Prop. 209 would limit Arizona medical debt collection; critics say it’s too broad
Rodd McLeod said he is not trying to give anyone a free pass from their debts – he just wants to give vulnerable debtors some breathing room to help them stay in their homes and out of poverty.
That’s why he is backing Proposition 209, a ballot measure that would increase protections for Arizona residents who face potential wage or asset seizures because of outstanding debt.
“Our bill doesn’t forgive anyone’s debt,” said McLeod, spokesman for Healthcare Rising Arizona. “People still will have to pay back the money that they owe, but it does give families protections, so when they’re struggling with debt, they’re still able to maintain a home, job and earn a living so they can pay their debts.”
But critics say the proposal, while well-intentioned, will backfire, rewarding people who don’t pay their bills and punishing people who do, by making it less likely for everyone to get loans when they need them.
“The long-term implications of this is it’s going to make everything more expensive,” said Arizona Free Enterprise Club President Scot Mussi. “It will create inflation on goods, and it will create inflation on the cost of credit and the accessibility of credit.”
Tucson Metro Chamber President and CEO Michael Guymon was more direct.
“This proposition is extremely bad for the state, extremely bad for business and, quite frankly, it would be bad for low-income earners for their ability to ultimately get a loan,” Guymon said.
Proposition 209 would enact the Predatory Debt Collection Protection Act. It targets medical debt but could affect all debt. If approved by voters, it would lower the interest that creditors can levy on medical debt from the current 10% to 3%.
The measure would also raise the value of homes, cars and bank accounts that are protected from debt collectors, while lowering the amount of a person’s disposable income that can be garnished to settle a debt, from the current 25% to 10%.
Overdue medical bills are the most common reason for calls from debt collectors, according to a 2022 Consumer Finance Protection Bureau medical debt report. Medical bills “just get out of control,” said McLeod, adding that they are responsible for two-thirds of personal bankruptcies.
“Look, we believe that no one should lose their home or their vehicle because of an unpaid medical bill,” McLeod said.
His organization and others, including the Southern California-based union United Healthcare Workers West, gathered more than 522,000 signatures over the past 18 months and submitted roughly 470,000 in July to put the measure on the Arizona ballot this fall.
McLeod said the proposition’s supporters “don’t think Arizona is terribly divided on this question” and are “cautiously optimistic” the measure will pass.
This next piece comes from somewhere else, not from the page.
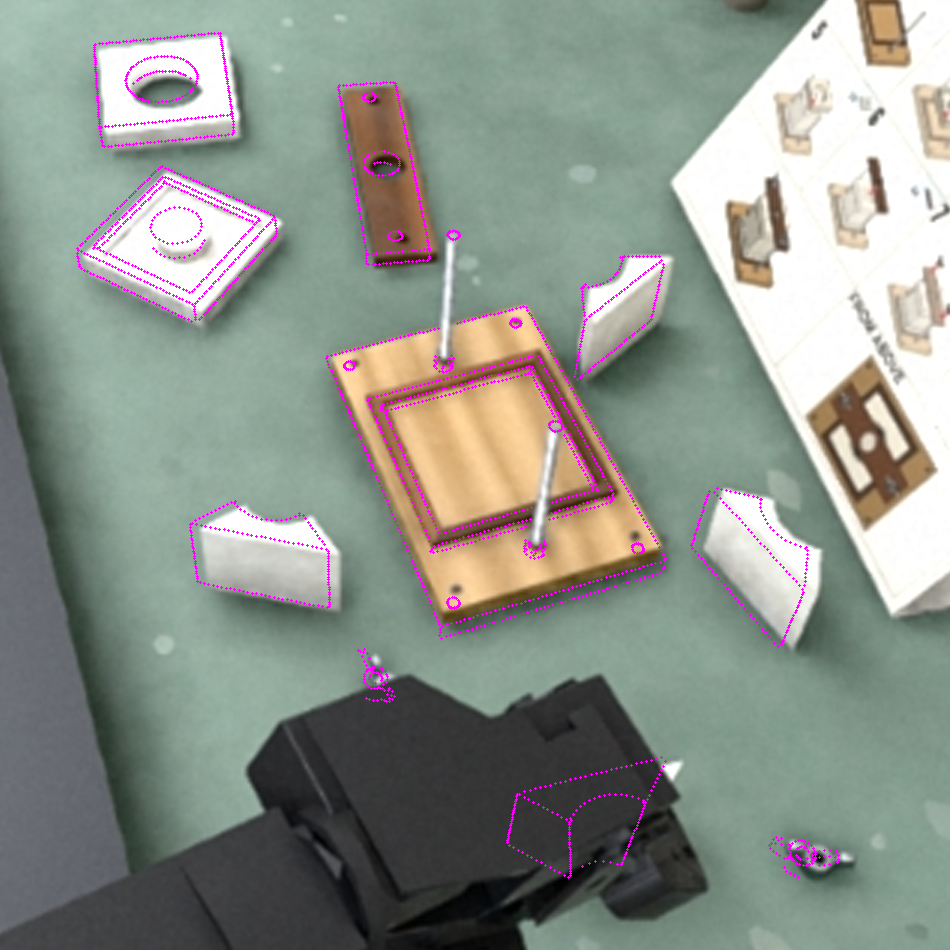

But Guymon calls the measure “completely misleading,” saying that most people are not aware that it will apply to all debt collection, not just medical debt. He said opponents think the problem would be better solved through the Legislature.
Besides the Tucson Chamber, opponents include the Arizona Free Enterprise Club, the Arizona Chamber of Commerce and Industry, the Arizona Bankers Association, the Phoenix Chamber of Commerce and the Goldwater Institute.
Guymon acknowledged “that predatory debt is real, that there are companies that prey on, you know, individuals and put them into situations that it’s very hard for them to climb out of, but this proposition is not the way to tackle that.”
Will Humble, president of Arizona Public Health Association, said the proposition will help keep people in their homes and let them keep the cars they need to work, even if it does not reduce the long-term level of predatory lending.
Lending will “still going to be just as predatory as it is today,” he said. “But it will help on the medical debt.”
He said the restrictions on overall debt collection in the proposition would merely bring Arizona in line with most other states. One of the most important parts of the effort, he said, is the limit on “how much the wages can be garnished so that it stops before people go into poverty, and lets them keep more disposable income.”
Despite the concerns of business groups, Ralph Atchue, president of the Democrats of Casa Grande, said he has not heard any opposition to the proposition.
“Anything that protects working families, low-income families, I am 100% for it, as most Democrats are,” Atchue said. “It is among our core values, and what we always support and will continue to support.”
McLeod is hopeful, noting that opponents “spent a lot of money to try to keep us off the ballot,” but that it has since waned.
“Yeah, they’re not spending money on television ads against us.” he said. “And that tells me that they think it’s going to pass, too.”